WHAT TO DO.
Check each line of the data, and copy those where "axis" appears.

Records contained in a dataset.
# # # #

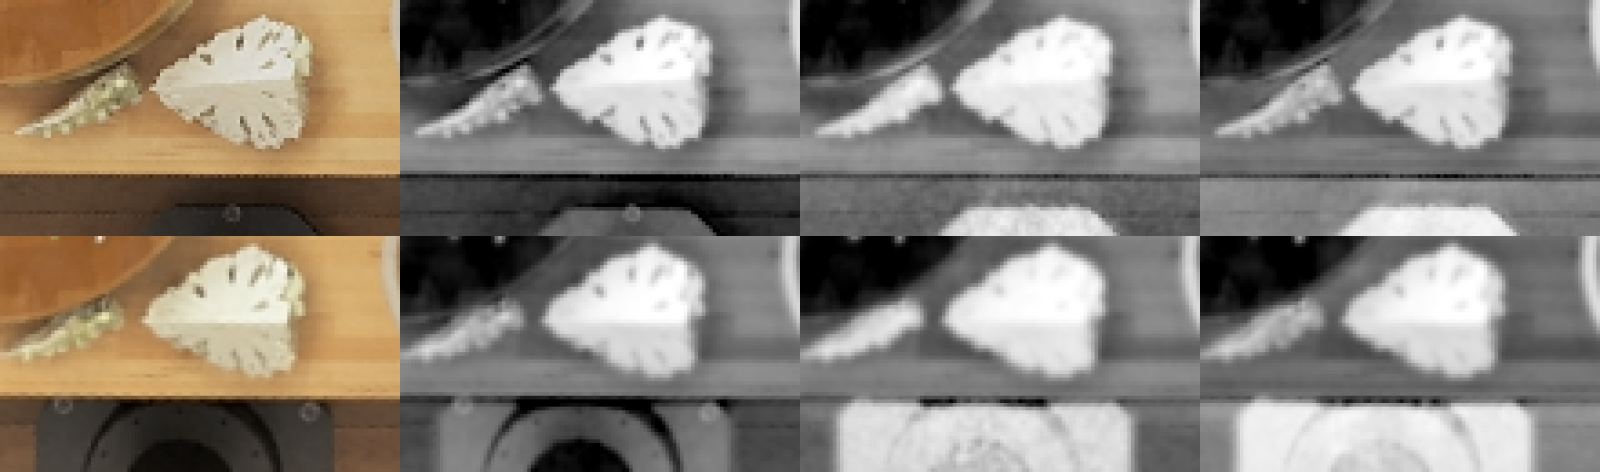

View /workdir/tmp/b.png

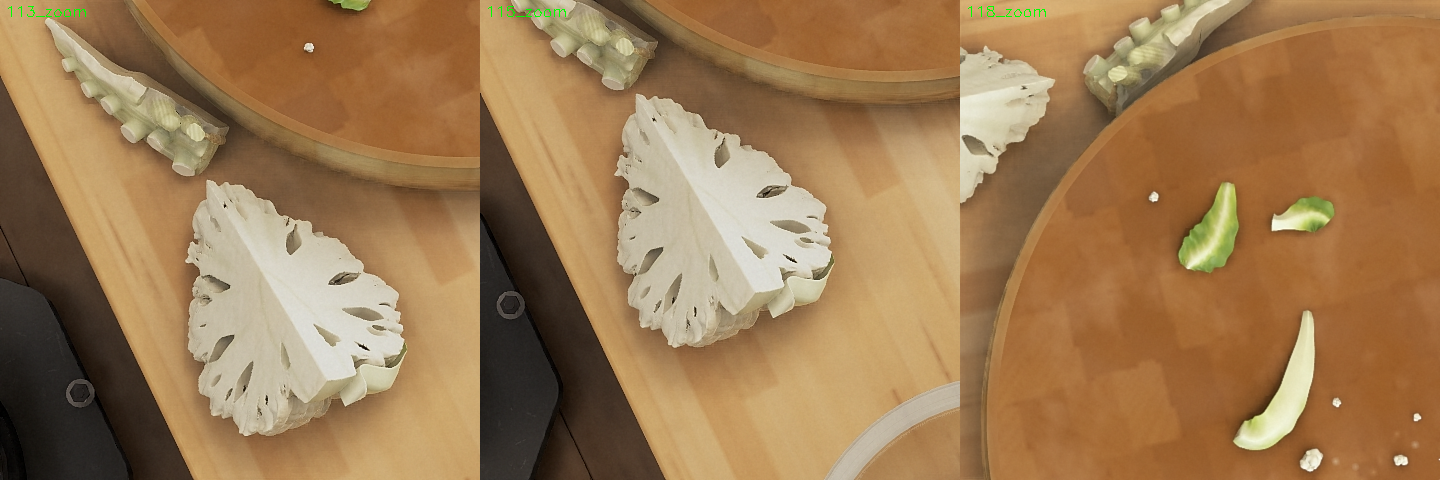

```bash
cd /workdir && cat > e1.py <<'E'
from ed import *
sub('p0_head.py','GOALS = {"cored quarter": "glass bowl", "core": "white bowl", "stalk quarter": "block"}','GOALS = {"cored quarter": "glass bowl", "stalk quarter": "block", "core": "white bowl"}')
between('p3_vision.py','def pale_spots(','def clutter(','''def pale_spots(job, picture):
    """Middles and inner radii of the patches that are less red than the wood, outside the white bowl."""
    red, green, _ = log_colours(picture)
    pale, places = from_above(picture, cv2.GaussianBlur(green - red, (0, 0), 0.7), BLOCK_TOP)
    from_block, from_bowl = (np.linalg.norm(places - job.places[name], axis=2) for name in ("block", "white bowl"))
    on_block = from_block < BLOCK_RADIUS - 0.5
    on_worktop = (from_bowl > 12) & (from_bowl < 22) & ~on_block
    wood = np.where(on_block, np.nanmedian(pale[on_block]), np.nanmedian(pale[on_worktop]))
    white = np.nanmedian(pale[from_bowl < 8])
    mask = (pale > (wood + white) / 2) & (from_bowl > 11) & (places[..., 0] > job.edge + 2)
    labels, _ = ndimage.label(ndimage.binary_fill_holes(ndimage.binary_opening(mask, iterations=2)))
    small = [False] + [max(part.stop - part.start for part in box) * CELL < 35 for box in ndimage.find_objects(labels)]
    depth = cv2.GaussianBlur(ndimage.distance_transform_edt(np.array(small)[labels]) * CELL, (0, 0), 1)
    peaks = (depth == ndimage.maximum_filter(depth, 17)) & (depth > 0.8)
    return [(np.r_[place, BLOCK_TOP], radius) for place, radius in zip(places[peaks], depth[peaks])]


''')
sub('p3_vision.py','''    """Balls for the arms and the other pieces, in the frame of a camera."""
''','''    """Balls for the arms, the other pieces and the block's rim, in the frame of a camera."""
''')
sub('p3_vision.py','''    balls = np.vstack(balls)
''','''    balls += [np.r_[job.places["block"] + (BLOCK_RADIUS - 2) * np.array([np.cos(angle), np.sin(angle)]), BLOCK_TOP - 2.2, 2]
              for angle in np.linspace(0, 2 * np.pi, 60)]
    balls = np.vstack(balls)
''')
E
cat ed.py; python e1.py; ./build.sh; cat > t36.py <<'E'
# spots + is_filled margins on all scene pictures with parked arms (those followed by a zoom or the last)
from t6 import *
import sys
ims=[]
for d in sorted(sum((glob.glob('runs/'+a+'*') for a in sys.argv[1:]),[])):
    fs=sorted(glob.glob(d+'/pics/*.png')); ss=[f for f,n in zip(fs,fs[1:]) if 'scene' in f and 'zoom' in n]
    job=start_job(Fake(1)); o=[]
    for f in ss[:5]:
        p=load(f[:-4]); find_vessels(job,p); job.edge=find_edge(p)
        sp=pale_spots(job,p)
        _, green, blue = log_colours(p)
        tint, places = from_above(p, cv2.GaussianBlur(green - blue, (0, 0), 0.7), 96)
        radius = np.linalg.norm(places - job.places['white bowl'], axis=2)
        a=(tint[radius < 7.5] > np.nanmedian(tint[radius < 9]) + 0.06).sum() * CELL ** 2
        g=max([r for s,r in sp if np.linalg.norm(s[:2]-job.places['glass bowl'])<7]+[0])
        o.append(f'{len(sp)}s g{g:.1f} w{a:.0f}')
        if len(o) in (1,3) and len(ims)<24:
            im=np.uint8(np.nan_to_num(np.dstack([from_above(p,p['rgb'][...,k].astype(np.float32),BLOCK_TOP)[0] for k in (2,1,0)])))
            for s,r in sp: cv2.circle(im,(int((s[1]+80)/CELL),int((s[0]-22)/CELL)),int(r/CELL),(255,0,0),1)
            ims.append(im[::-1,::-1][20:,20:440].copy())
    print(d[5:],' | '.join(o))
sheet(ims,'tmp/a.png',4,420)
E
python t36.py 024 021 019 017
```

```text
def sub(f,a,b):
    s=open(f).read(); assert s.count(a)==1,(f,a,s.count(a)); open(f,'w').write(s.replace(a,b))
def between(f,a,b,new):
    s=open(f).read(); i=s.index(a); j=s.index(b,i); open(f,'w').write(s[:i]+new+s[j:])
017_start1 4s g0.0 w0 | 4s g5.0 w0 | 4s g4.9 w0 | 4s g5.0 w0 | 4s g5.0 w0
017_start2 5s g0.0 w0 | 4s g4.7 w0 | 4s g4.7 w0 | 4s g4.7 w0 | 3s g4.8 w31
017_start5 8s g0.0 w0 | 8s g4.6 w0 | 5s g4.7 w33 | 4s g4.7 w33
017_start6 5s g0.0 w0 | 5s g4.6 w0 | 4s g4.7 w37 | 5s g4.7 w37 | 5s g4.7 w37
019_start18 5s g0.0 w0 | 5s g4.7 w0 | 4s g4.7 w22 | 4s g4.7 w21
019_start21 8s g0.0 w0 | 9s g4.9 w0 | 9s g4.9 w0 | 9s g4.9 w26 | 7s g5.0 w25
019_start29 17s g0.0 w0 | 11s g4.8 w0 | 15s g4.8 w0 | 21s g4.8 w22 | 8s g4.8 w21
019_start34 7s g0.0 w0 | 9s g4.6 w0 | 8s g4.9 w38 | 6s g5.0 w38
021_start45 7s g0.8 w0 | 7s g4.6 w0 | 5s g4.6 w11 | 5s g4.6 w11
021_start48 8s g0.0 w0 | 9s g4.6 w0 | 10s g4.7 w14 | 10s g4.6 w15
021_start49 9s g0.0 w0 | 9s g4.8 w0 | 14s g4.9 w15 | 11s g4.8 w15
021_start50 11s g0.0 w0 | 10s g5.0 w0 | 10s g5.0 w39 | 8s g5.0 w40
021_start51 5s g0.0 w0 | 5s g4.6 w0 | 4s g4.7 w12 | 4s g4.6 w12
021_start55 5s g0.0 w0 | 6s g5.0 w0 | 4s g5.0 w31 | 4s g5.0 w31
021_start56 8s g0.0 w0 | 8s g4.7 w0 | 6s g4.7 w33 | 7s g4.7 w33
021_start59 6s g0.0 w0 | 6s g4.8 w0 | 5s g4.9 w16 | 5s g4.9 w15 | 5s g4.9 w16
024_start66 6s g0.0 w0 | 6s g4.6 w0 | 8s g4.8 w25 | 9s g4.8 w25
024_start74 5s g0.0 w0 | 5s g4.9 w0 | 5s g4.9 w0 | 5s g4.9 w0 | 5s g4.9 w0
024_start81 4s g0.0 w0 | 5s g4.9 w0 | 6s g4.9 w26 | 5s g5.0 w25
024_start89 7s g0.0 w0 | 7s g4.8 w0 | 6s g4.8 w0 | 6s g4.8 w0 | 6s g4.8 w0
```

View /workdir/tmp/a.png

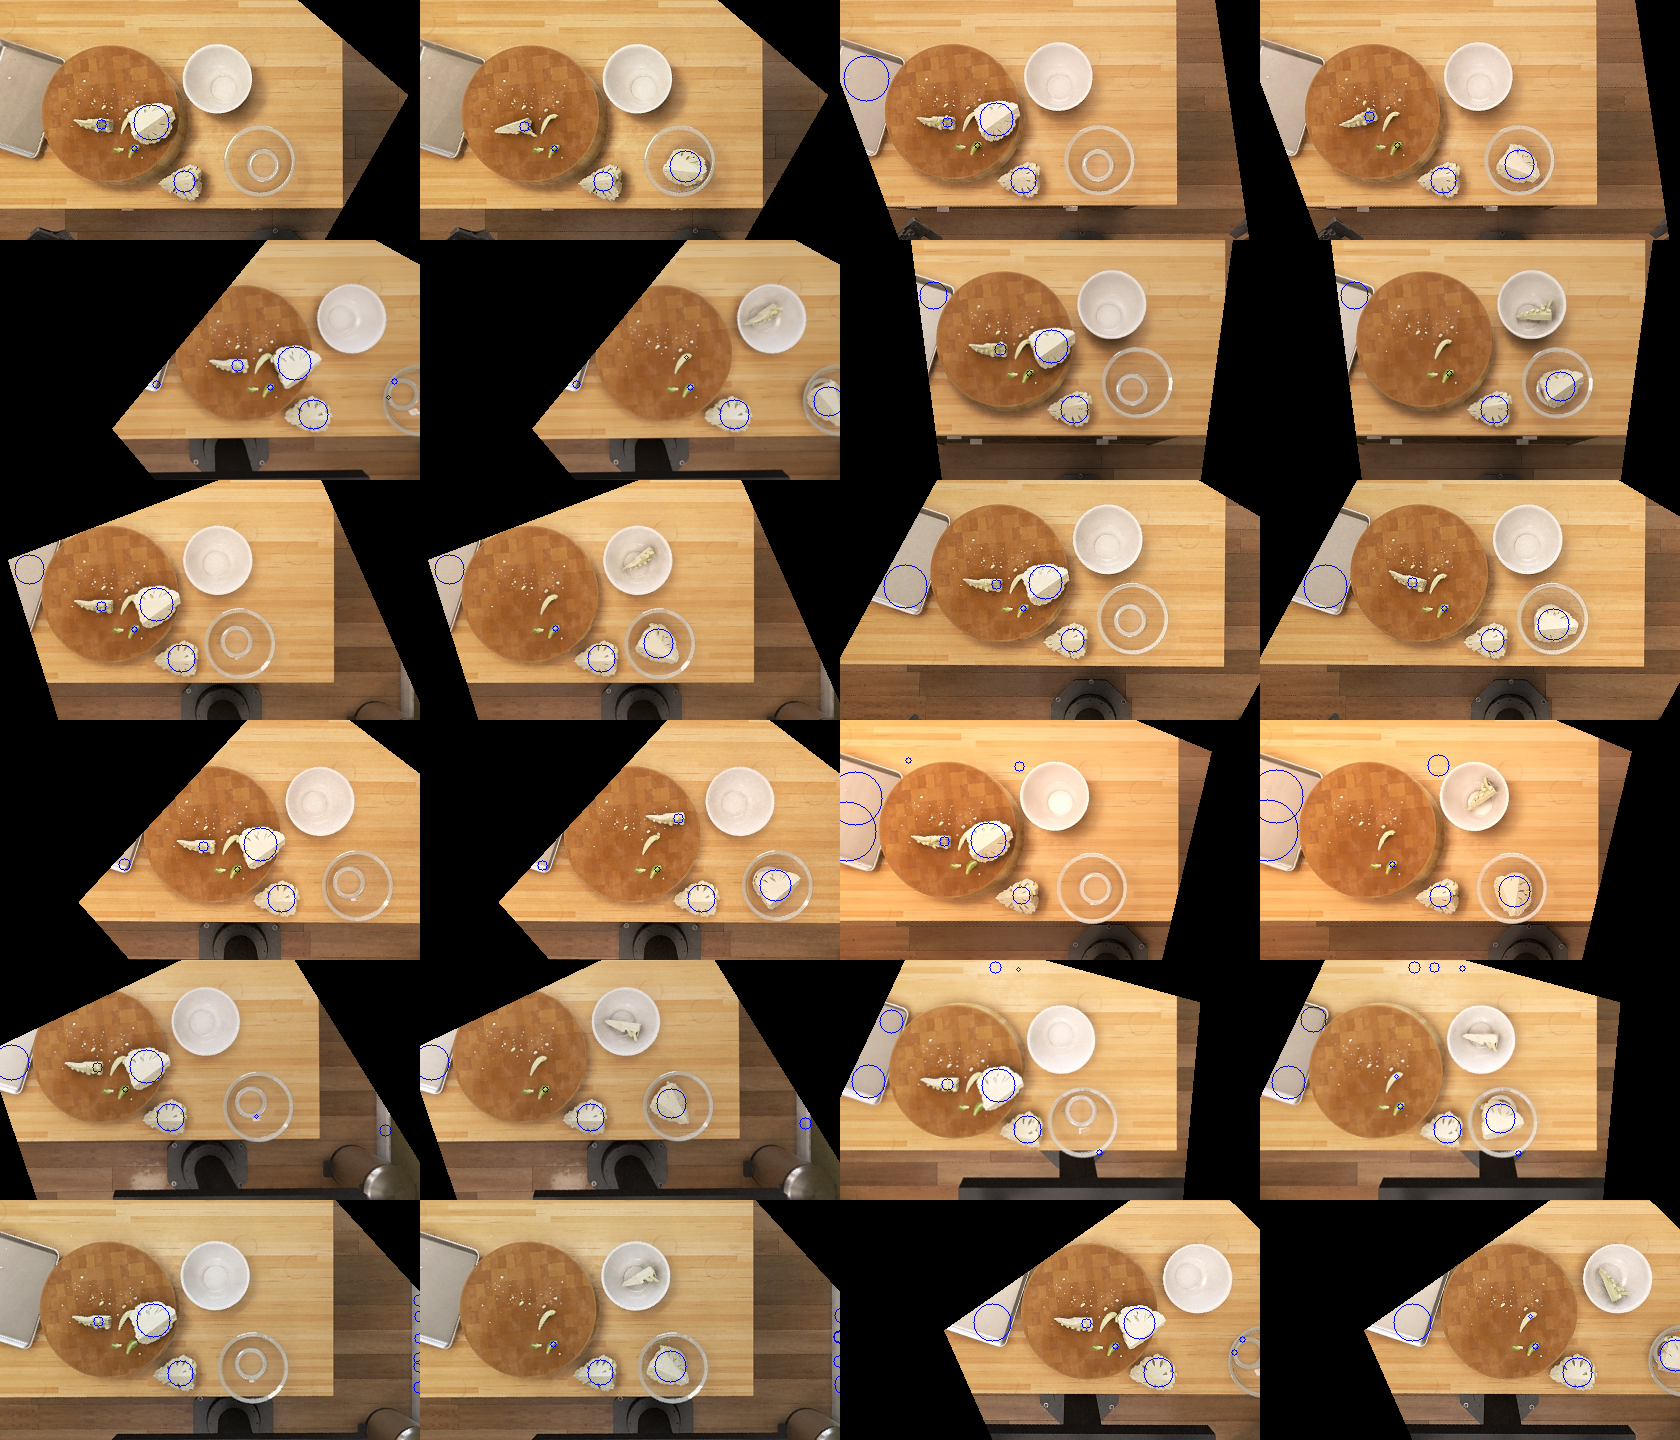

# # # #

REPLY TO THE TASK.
    from_block, from_bowl = (np.linalg.norm(places - job.places[name], axis=2) for name in ("block", "white bowl"))
        radius = np.linalg.norm(places - job.places['white bowl'], axis=2)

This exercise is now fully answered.